乡村|《春天终将来临》:在乡村作画,他在疫情中找到了“困锁天堂”( 二 )


霍克尼:我同情所有被锁在二十几层的人 。 在纽约的高楼里 , 确实是不怎么好受的 。 但是 , 你如果来对了地方 , 被封锁也自有乐趣 。 这儿简直令人陶醉 。 我此时此刻正望向窗外 , 我能看到映在树皮上的光斑 , 看起来美极了 。 这是由于阳光落在树干上缓缓下移而形成的 。 它在逐渐移动着 , 所以你必须得快速捕捉它 。
今年的春天来得很早 , 也是这儿最美的一个春天 。 去年的春天就来得稍迟了些 。 太壮观了 , 我要把它画下来 , 我很是兴奋 。 不过 , 还未完成 。 苹果树还没有开花 , 上面什么都没有 , 不过马上就要开了 。 其他的树上 , 有些花开了 , 这一切都太神奇了 。 我刚刚画了一棵大樱桃树上的花 , 这是我们仅有的一棵花树 , 但它现在看起来漂亮极了 。 接下来树叶就会出现了 。 我会一直画下去 , 直到你看到夏天的深绿色 。 这还有一段时间呢 。 尽管诺曼底的气候和约克郡相似 , 不过东约克郡的绿意来得更晚一点 , 因为它更靠北 。 有一年 , 约克郡的山楂花比伦敦的晚开一周或更长时间 。 还有一年 , 2006年还是2007年 , 它甚至在6月初还没有盛开 。 在东约克郡 , 我们从头到尾仔细观察了七个春天——总是想观察这个季节会开什么花:最早开的是什么花 , 接着是什么花 。 人们有时就是注意不到春天的美 。

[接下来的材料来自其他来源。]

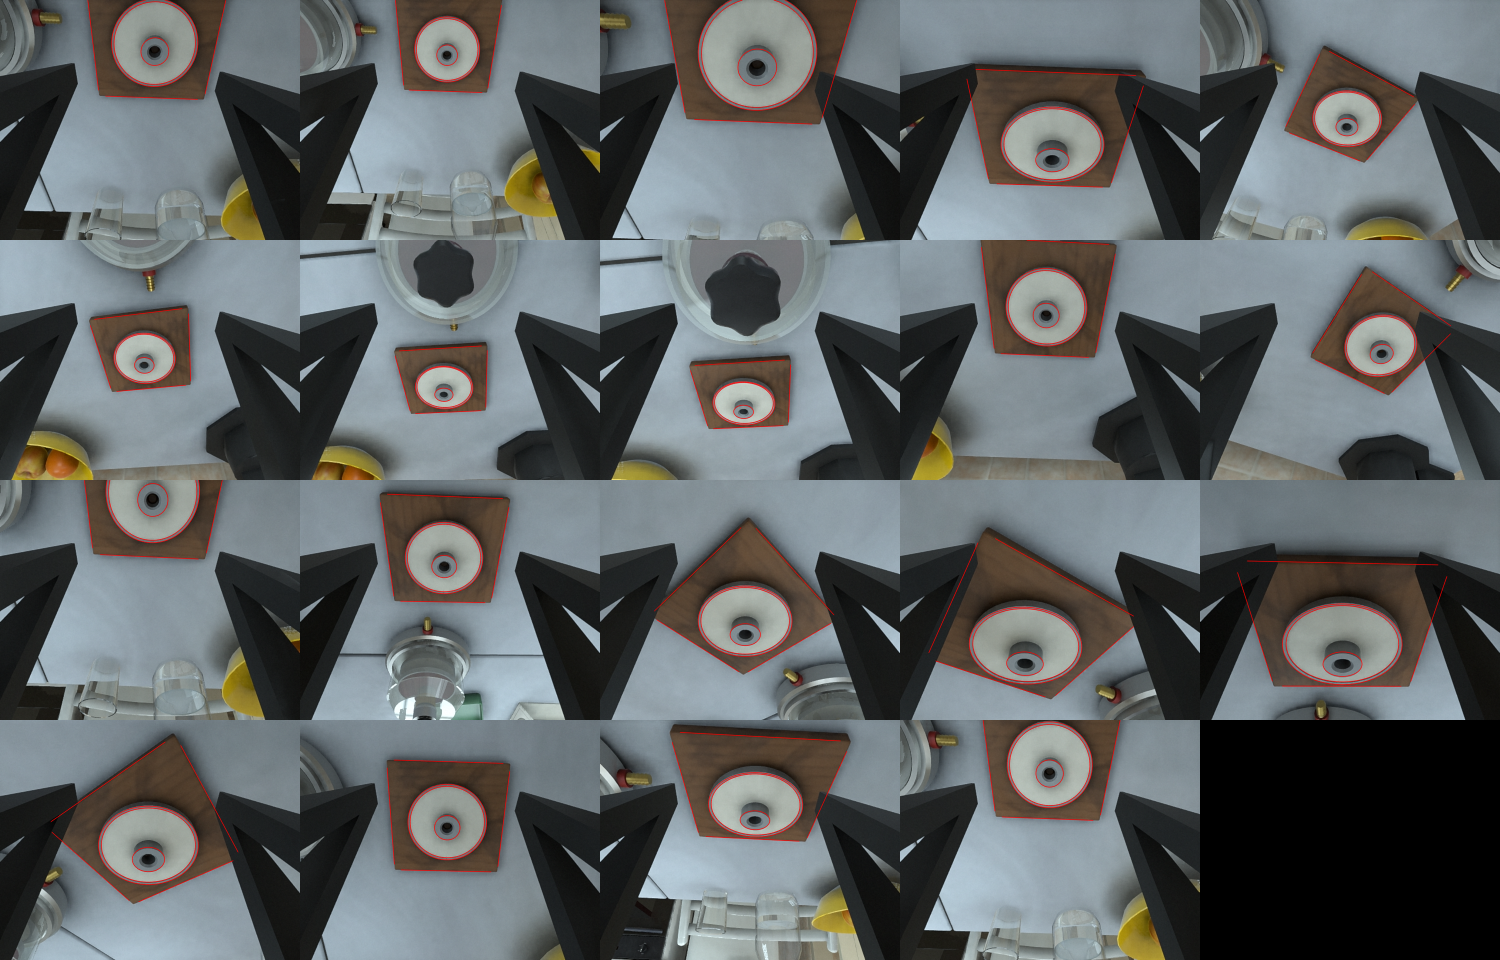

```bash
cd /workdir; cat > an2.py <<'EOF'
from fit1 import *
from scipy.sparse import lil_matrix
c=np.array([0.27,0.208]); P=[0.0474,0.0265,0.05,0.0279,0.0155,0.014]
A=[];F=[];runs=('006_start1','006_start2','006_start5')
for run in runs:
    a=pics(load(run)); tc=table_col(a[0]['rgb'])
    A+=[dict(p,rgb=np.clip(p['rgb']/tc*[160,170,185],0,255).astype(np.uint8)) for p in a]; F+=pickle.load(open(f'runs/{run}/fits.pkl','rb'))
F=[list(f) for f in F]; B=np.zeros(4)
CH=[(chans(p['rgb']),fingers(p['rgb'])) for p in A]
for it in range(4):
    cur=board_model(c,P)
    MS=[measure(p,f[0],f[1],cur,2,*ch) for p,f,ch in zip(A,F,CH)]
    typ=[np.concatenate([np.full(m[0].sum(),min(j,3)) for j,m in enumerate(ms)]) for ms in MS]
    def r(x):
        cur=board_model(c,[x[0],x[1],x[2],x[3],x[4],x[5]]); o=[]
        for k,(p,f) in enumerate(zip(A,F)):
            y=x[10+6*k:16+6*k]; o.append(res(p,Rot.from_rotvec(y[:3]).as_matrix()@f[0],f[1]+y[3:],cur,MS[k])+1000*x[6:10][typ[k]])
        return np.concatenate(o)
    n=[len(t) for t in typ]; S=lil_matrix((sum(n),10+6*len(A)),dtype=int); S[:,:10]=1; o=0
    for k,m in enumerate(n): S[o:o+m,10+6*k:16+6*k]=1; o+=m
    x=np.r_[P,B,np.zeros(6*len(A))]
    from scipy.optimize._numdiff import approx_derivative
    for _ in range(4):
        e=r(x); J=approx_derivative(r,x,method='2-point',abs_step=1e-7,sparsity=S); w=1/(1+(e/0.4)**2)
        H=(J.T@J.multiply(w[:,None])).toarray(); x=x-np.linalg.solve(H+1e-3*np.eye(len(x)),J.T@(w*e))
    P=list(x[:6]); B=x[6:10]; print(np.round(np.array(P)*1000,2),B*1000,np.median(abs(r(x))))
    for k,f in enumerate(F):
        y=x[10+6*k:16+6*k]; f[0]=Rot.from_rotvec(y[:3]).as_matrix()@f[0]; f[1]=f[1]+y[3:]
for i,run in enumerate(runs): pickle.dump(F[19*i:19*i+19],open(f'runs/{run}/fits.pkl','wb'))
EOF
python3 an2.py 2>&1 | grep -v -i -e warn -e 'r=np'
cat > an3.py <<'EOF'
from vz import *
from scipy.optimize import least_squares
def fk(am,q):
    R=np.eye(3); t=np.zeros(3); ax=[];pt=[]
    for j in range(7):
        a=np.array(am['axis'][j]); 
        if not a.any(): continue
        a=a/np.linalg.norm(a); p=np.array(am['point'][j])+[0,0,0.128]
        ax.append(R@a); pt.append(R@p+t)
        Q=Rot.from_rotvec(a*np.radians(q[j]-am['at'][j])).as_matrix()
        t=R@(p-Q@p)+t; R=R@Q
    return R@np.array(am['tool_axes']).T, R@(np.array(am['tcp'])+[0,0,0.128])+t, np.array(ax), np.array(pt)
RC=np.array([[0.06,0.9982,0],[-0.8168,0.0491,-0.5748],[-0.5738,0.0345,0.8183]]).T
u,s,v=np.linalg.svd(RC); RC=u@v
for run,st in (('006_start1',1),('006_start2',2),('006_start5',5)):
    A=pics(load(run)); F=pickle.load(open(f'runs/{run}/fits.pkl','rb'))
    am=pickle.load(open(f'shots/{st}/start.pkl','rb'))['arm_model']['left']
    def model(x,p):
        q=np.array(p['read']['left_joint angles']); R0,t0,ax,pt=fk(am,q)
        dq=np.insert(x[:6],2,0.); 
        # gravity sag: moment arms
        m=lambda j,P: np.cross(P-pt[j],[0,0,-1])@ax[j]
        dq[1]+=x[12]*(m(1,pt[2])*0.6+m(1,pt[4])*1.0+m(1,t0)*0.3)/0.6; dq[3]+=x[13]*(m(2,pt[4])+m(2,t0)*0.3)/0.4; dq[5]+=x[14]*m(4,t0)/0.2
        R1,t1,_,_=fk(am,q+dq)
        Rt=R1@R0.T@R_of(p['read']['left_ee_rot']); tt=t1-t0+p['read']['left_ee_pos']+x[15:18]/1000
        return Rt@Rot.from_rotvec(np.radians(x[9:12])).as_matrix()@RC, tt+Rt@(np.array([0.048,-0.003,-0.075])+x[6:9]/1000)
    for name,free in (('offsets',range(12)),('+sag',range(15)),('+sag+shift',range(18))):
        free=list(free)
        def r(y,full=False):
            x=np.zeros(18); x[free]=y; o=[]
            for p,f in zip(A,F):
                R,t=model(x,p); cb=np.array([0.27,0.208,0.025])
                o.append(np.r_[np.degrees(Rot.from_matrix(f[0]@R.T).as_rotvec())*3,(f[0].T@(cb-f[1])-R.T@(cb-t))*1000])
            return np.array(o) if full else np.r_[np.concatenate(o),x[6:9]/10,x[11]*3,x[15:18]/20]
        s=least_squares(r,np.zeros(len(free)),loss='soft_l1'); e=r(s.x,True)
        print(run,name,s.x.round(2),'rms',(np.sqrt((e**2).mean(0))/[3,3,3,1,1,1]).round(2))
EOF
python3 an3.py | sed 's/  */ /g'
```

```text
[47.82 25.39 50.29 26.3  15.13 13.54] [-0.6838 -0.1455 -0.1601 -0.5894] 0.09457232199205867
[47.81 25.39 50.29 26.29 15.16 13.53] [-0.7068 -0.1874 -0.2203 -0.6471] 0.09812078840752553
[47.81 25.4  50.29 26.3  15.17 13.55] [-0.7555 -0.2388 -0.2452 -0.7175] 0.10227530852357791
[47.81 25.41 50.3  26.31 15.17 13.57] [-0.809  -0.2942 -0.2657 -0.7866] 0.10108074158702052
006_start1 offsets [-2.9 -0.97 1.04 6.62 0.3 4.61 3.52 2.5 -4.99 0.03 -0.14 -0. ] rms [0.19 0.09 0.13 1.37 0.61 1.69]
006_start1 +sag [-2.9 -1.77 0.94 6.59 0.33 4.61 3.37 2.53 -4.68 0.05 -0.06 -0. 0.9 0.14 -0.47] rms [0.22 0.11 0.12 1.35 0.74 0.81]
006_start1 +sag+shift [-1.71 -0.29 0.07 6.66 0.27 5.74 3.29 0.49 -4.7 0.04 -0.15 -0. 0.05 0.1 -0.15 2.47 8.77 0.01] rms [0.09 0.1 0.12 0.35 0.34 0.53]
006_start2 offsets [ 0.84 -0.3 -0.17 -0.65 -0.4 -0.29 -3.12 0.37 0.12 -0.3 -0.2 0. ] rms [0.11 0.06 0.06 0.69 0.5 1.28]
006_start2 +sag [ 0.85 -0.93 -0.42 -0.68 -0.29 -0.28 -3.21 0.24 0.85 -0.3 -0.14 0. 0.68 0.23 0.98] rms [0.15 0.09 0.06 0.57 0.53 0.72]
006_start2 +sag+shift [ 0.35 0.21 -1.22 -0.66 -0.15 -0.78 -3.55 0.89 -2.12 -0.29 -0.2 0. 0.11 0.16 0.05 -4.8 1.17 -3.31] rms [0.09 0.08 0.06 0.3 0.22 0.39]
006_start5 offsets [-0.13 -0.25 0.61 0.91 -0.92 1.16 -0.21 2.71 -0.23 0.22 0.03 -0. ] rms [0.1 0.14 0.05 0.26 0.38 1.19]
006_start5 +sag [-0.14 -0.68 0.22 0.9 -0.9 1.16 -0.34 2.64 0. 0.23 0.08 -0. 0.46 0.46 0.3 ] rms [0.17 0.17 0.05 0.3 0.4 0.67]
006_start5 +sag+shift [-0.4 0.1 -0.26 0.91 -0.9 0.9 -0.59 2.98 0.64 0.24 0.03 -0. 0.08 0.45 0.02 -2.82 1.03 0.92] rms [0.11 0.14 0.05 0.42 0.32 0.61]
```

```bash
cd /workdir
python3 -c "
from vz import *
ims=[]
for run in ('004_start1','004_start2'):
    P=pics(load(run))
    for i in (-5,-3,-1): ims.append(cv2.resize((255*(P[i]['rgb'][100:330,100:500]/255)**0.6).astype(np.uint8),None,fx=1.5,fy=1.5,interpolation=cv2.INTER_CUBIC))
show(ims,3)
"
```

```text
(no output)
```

盖福德:我觉得你现在住在这间农舍的生活体验与16或17世纪农舍建造时住在里面的人的体验是很相似的:不出远门 , 见不到很多人 , 夜晚没有路灯的光污染 , 即使白天也没有交通噪音 。
霍克尼:是的 , 虽然不完全一样 。 这间房子真的很像迪士尼电影中七个小矮人住的房子 , 不是吗?没有直线 , 即使拐角也不是直线 , 我们自己没有改过它的结构 。 这里只有两间洗手间 , 我房间有一个 , 另一个在楼下 。 但我们有淋浴间什么的 。 吉卜林(Kipling)不是有一首叫作《真实之歌》(A Truthful Song)的诗吗?这首诗的内容是关于一个古埃及人遇见一个现代建筑工 , 其中这样写道:“你的玻璃是新的 , 管道也很奇怪 , /但除此之外我感觉不到任何变化 。 ”确实是这样 , 不是吗?虽然凡·高和吉卜林是同时代的人 , 但我不认为他在阿尔的黄房子里会有很多管道 。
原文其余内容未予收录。